Nonetheless, the the $L_4$ and $L_5$ points are not local minima so how are they stable? Well, in the rotating reference frame the centrifugal force is not the only fictitious force that has to be introduced. Once something starts moving it also experiences a Coriolis force perpendicular to its motion. If a satellite moves away from the $L_4$ or $L_5$ points it's this Coriolis force that will nudge it back if not exactly back to the Lagrange point then to an orbit around it.
Answered by M. Enns on February 3, 2021
Your analysis is missing two key elements-- the force of gravity, and how that force (and the centrifugal force) vary with r. You need those. Go into the rotating frame around the center of mass of the system, and put in the gravity of both objects, as well as the centrifugal force (it's there because we are in a rotating frame of reference). You should find that all these forces add to zero at the L1 and L3 points. Then notice that the force points away from the L1 and L3 points if you vary r a little bit.
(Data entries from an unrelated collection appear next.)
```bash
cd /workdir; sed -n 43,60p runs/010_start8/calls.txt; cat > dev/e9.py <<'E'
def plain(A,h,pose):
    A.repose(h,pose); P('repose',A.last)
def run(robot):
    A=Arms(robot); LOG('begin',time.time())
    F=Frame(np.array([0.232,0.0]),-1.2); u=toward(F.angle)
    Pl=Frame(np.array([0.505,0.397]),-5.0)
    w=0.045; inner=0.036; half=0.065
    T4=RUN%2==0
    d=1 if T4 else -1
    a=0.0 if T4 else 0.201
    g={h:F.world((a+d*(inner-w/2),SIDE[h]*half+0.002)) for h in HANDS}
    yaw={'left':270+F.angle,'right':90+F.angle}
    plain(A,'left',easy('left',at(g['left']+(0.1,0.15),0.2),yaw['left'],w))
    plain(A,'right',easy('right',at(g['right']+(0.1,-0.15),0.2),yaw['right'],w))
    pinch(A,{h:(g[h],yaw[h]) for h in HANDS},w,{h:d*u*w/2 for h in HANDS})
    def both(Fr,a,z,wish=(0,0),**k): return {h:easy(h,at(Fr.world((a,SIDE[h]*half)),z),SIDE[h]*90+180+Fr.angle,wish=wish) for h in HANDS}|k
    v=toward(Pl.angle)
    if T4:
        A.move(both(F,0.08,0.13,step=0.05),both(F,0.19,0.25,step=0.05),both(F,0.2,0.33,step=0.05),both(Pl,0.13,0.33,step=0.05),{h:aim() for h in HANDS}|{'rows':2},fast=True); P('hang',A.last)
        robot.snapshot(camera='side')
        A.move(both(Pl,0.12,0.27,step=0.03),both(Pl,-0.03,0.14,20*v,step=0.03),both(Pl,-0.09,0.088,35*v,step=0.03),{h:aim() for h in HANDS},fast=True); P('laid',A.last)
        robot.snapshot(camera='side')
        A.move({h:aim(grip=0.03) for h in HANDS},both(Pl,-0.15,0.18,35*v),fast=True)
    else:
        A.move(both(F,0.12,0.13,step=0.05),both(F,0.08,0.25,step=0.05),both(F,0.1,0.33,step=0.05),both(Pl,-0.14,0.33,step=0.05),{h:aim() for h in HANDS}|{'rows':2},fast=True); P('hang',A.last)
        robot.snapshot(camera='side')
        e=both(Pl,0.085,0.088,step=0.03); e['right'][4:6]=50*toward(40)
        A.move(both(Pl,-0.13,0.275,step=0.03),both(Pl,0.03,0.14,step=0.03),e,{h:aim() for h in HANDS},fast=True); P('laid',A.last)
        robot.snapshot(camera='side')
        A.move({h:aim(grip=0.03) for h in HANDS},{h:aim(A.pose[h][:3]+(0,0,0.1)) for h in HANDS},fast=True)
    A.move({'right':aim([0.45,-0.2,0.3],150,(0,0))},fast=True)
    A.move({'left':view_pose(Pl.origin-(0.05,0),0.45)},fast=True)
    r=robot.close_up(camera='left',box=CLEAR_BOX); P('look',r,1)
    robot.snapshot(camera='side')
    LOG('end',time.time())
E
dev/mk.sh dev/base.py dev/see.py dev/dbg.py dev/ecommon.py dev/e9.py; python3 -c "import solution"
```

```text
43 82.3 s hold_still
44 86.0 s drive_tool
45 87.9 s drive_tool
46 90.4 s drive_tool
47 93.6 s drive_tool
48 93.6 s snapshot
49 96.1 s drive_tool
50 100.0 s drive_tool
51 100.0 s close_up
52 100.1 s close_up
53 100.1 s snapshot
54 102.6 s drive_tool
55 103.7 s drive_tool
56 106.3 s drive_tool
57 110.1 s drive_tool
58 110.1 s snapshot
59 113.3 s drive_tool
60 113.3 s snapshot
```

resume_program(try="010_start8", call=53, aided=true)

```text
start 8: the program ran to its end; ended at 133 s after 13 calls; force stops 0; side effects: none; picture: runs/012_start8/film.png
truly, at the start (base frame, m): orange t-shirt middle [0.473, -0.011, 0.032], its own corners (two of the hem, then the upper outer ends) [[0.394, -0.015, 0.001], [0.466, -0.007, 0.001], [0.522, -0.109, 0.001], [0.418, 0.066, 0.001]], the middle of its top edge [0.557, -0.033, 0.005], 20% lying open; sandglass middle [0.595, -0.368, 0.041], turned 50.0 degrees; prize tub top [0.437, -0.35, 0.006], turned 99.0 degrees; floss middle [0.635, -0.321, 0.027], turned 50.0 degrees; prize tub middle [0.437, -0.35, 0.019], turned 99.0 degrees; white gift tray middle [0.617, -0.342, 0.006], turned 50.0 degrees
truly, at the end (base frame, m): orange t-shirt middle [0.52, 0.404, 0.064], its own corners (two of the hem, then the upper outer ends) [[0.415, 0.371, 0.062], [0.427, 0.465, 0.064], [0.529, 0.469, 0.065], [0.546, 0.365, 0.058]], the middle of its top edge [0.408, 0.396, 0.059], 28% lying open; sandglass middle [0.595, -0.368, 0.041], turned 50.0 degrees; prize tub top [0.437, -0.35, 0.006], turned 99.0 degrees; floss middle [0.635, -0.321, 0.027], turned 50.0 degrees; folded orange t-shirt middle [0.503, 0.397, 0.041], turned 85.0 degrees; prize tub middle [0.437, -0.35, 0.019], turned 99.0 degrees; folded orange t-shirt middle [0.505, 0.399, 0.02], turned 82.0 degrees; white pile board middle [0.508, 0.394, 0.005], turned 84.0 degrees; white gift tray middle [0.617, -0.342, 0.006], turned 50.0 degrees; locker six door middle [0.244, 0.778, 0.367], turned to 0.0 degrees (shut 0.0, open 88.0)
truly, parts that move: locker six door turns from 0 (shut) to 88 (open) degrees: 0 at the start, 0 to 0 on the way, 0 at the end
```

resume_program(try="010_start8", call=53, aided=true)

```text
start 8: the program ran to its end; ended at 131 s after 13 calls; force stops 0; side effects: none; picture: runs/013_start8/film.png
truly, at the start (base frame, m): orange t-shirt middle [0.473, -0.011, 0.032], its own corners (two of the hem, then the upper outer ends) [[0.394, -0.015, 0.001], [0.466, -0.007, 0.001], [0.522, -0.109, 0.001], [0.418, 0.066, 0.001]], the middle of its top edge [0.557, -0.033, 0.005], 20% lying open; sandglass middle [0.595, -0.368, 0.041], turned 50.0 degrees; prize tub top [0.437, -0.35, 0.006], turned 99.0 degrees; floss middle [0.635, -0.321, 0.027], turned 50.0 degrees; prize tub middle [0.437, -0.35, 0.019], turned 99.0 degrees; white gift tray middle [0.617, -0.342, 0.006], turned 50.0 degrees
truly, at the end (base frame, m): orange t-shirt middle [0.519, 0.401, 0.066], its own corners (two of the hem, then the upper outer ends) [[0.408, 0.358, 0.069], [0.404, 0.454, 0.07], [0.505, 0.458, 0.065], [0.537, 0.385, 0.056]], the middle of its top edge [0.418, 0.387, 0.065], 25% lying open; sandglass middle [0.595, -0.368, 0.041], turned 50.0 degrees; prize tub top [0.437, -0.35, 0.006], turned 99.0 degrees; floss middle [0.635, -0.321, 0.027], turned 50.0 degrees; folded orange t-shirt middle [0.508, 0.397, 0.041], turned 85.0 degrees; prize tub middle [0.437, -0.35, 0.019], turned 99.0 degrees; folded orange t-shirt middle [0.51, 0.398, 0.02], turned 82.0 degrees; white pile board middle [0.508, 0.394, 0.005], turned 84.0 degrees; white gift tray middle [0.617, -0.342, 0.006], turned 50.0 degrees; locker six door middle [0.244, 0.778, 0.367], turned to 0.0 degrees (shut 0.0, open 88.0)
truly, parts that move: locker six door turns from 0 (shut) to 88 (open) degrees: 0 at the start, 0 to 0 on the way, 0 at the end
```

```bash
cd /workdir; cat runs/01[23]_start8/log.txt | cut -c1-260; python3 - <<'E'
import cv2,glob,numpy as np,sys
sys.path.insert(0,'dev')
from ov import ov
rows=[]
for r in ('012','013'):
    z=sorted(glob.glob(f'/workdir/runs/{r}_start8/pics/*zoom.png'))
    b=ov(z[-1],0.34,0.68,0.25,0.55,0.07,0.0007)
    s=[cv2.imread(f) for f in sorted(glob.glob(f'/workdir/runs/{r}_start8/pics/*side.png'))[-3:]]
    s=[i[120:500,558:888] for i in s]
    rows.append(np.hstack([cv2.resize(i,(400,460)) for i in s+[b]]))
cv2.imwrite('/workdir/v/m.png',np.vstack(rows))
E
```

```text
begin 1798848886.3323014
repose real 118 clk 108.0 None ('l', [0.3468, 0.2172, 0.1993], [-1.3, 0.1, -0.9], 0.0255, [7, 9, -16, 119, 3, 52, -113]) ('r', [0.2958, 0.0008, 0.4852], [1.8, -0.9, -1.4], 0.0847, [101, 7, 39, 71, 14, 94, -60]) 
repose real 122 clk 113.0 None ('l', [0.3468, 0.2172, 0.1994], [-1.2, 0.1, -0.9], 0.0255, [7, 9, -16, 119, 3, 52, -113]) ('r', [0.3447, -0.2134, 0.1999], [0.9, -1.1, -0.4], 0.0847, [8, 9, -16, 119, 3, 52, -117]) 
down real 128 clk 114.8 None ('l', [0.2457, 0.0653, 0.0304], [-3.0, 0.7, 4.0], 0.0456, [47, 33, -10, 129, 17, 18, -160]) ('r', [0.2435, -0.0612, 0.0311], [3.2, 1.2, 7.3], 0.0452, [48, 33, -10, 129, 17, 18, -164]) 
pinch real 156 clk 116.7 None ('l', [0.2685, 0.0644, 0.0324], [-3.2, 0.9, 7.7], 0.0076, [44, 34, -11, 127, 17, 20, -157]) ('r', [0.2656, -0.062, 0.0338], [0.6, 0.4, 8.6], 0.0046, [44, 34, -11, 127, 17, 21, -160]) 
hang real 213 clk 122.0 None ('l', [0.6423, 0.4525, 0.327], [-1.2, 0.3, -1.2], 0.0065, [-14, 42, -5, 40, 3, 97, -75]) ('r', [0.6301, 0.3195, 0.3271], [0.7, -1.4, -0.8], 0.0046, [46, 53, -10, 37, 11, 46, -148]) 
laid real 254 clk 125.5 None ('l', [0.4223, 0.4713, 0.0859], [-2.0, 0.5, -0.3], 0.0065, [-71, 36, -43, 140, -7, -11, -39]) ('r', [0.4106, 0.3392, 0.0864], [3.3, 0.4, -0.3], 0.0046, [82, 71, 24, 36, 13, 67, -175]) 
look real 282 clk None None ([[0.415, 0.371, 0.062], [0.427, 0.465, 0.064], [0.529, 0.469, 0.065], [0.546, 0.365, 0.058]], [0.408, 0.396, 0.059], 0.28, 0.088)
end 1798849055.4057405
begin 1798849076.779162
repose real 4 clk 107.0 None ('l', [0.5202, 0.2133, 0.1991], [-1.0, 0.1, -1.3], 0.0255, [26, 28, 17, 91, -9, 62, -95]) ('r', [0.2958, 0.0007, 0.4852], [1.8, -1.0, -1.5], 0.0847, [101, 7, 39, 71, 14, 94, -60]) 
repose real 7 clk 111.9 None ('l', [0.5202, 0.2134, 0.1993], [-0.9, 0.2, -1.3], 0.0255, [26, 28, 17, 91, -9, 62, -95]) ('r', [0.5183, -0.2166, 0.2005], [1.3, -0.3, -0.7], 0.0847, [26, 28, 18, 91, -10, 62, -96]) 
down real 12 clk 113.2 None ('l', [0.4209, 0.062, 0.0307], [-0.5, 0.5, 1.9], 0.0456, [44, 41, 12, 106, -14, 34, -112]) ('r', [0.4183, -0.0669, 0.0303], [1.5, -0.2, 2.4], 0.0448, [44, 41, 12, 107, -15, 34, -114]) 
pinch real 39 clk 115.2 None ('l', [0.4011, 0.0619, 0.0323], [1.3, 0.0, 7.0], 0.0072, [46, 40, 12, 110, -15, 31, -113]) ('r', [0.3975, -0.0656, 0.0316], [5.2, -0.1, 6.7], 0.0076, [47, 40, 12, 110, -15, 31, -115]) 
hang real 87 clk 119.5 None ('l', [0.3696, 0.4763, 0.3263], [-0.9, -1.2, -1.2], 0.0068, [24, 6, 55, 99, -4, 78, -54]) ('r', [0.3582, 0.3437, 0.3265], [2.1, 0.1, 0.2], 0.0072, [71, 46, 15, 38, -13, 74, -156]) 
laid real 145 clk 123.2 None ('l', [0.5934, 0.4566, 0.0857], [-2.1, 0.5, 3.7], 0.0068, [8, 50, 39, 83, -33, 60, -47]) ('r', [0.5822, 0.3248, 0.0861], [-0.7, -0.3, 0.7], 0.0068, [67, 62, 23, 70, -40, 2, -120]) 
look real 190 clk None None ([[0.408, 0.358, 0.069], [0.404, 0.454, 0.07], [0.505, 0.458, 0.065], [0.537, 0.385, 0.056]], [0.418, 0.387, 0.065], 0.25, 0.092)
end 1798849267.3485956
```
If you don't have the calculus mathematical skills to be able to see this, you can just say it-- an object right at L1 or L3 can go around with the same orbital period as the orbiting gravity sources, but any deviation away from that spoils that. This is what you said, but you never specified the forces involved, so it is not enough to show that it is unstable because the instability does depend on those forces. How much you want to show that, or just say it, depends on the depth of your presentation.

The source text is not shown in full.